As rightly pointed by Henrick Hellström and Otus, FIPS 186-4 defines SHA-1 with a maximum message length of $2^{64}-1$ bits, hence it is certain that no 160-bit value is the hash of an infinite number of messages. In the following, unless otherwise stated, I assume that we modify the definition of SHA-1 to allow for an infinite number of messages, by removing the length limitation and taking the message length modulo $2^{64}$.
It is not known, in the mathematical sense of that, that there is an infinite number of messages that hash to each possible value; that's both if we define possible value as one of the $2^{160}$ bitstrings of size 160 bits; or even if we define it as one of the (conceivably less than) $2^{160}$ bitstrings such that there exists a message that hashes to that value.
However, we expect that each of the $2^{160}$ bitstrings is the result of hashing an infinite number of messages.
Given the structure of SHA-1 (a Merkle-Damgård hash), this would follow from the plausible conjecture that modifying two consecutive message blocks except for the last 72 bits (of padding and length) is enough to reach any desired value. Or more precisely: that for any $I$ and $K$ of 160 bits, and any suffix $S$ of 72 bits, there exists $A$ of 512 bits and $B$ of 440 bits, such that $\mathcal F(\mathcal F(I,A),B\|S)=K$, where $\mathcal F$ is the compression function of SHA-1 (with first argument the 160-bit hash state, and second argument the 512-bit block input). This conjecture allows to explicitly construct $2^{160n}$ messages of $1024n+952$ bits hashing to any value $K$ (for $n=0$ we set $I$ to the initialization constants of SHA-1, and $S$ to $\text{0x80}$ followed by the length $952$ over 64 bits; we proceed by induction, postfixing previous messages with the former $S$, and setting the new $S$ to $\text{0x80}$ followed by $(1024n+952)\bmod2^{128}$ over 64 bits).

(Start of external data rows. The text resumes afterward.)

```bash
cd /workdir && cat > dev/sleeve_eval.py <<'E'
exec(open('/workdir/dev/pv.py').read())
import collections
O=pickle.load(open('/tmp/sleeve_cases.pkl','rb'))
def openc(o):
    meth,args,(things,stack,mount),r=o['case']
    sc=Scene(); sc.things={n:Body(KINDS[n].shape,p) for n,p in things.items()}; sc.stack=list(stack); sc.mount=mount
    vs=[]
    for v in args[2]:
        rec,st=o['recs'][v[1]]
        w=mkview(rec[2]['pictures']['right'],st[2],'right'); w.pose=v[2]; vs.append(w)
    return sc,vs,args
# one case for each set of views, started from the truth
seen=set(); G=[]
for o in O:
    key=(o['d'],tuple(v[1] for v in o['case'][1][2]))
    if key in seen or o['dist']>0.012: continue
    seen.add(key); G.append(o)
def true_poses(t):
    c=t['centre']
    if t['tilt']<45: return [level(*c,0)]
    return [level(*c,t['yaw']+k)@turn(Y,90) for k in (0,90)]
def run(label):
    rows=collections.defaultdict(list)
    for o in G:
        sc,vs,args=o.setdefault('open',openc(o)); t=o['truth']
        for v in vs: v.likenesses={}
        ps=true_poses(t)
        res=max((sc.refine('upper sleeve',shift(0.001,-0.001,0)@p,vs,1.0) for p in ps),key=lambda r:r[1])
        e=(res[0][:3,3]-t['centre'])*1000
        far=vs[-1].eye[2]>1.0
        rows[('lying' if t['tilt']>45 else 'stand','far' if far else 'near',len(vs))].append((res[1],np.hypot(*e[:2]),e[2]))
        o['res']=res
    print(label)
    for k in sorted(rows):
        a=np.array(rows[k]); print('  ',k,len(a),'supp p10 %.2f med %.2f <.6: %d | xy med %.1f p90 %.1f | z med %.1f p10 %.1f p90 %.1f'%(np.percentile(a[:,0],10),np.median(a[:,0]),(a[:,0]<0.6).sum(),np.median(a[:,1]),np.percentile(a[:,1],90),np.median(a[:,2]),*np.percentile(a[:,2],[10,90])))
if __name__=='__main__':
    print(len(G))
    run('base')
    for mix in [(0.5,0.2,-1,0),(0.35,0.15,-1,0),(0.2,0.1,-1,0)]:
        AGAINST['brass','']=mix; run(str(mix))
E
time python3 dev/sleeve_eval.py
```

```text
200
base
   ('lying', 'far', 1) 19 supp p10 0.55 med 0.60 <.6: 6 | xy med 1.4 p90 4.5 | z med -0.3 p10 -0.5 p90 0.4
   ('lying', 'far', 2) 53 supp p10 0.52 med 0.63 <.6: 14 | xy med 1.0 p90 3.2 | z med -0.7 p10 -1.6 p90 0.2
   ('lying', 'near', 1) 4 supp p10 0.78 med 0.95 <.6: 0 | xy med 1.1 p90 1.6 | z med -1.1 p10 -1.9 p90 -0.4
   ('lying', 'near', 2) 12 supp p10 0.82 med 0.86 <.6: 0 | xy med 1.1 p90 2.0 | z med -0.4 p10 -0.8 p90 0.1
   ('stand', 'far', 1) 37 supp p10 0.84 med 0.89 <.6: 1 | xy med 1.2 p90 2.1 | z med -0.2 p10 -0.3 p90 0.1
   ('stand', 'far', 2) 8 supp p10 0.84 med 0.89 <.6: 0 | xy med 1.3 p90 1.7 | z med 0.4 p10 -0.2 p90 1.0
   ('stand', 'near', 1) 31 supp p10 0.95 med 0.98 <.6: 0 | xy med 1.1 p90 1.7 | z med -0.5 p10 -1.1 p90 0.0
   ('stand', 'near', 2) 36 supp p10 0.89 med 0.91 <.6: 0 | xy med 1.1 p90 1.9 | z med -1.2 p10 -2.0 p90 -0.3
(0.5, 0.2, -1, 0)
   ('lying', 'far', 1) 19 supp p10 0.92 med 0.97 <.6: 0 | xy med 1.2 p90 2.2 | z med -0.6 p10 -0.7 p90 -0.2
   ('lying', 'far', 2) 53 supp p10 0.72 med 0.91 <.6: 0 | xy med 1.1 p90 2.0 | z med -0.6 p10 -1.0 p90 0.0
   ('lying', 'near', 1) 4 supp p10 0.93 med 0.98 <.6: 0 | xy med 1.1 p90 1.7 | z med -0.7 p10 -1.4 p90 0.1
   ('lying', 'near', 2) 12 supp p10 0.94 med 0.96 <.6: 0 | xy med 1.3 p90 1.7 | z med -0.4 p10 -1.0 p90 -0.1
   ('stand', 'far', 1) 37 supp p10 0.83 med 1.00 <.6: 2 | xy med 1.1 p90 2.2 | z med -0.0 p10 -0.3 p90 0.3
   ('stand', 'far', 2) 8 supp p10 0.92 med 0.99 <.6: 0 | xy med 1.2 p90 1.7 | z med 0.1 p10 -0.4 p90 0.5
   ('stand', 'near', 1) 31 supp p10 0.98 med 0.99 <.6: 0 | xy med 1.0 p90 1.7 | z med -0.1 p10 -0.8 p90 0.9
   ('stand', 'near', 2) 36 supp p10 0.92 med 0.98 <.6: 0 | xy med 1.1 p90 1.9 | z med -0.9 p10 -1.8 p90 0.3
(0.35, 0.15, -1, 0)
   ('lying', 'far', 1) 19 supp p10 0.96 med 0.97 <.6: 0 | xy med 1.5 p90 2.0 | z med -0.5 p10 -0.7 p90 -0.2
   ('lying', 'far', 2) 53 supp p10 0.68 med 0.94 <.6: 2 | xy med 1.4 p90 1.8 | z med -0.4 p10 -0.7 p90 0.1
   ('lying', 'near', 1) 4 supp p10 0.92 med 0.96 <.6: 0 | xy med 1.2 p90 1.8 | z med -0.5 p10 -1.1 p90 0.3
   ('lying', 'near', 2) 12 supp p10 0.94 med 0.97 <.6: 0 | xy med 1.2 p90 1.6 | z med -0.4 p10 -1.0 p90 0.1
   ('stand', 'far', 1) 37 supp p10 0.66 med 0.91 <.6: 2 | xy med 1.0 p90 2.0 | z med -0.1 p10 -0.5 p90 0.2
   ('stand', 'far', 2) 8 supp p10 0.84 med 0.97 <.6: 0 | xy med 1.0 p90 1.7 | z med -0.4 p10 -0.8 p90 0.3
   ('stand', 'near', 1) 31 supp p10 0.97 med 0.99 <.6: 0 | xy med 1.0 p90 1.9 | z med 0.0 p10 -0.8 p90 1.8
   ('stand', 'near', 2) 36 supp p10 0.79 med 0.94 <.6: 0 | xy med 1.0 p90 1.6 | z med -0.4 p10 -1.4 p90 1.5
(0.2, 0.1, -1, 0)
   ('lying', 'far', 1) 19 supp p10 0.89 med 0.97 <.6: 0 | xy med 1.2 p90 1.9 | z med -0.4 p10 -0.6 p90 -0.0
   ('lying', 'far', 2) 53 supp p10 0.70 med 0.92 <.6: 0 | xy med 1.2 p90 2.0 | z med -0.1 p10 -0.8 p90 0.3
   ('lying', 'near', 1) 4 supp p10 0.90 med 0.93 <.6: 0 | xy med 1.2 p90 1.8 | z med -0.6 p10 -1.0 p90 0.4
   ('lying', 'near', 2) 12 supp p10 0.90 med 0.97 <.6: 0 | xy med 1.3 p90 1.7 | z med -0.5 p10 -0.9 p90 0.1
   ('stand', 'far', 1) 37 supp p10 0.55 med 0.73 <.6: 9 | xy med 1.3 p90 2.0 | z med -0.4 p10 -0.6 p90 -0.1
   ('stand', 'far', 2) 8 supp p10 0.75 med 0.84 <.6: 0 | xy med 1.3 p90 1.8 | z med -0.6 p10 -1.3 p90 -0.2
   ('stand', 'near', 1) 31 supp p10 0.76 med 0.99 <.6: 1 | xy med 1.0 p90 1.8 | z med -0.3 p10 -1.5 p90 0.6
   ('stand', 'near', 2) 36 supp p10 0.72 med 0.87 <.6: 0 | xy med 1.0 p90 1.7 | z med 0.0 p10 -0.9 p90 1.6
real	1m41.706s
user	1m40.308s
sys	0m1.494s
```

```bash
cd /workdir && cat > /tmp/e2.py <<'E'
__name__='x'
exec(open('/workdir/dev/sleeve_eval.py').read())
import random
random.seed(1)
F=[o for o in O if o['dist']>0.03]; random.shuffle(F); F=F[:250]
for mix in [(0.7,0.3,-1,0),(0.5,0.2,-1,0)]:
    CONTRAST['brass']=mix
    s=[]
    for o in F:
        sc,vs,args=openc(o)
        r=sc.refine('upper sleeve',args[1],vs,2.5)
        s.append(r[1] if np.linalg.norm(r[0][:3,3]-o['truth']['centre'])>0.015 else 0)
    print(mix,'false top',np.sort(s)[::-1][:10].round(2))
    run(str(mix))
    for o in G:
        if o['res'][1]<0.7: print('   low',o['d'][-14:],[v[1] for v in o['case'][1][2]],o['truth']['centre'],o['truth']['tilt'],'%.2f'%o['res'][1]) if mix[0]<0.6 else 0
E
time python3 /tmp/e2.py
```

That conjecture seems extremely plausible is we model $\mathcal F$ as a random function of its inputs; or if we model the cipher that it uses internally as an ideal cipher, followed by addition modulo $2^{32}$ of each of the 5 words of input and output (an even better model of what SHA-1 is). The argument goes like: it is likely that for any 160-bit intermediary $J$ we can find $B$ allowing to reach any $K$ as $\mathcal F(J,B\|L)$, for we have $2^{440}$ choices of $B$ and only $2^{160}$ values of $K$ to cover, with the square of the later number much larger than the former. Even if there was some exceptions because $\mathcal F$ or its internal cipher is too regular, we have a large (arguably full or next to full) choice of $J$ by varying $A$, and that will help fully covering the possible $K$. Note: I fell more confident about this argument with belt and suspenders than I would be with a single round of $\mathcal F$.
Back to the actual definition of SHA-1 with limited input length, the above plausible conjecture would imply that more than $2^{(2^{61})}$ messages hash to any given value. That's practically infinite for all but a mathematician.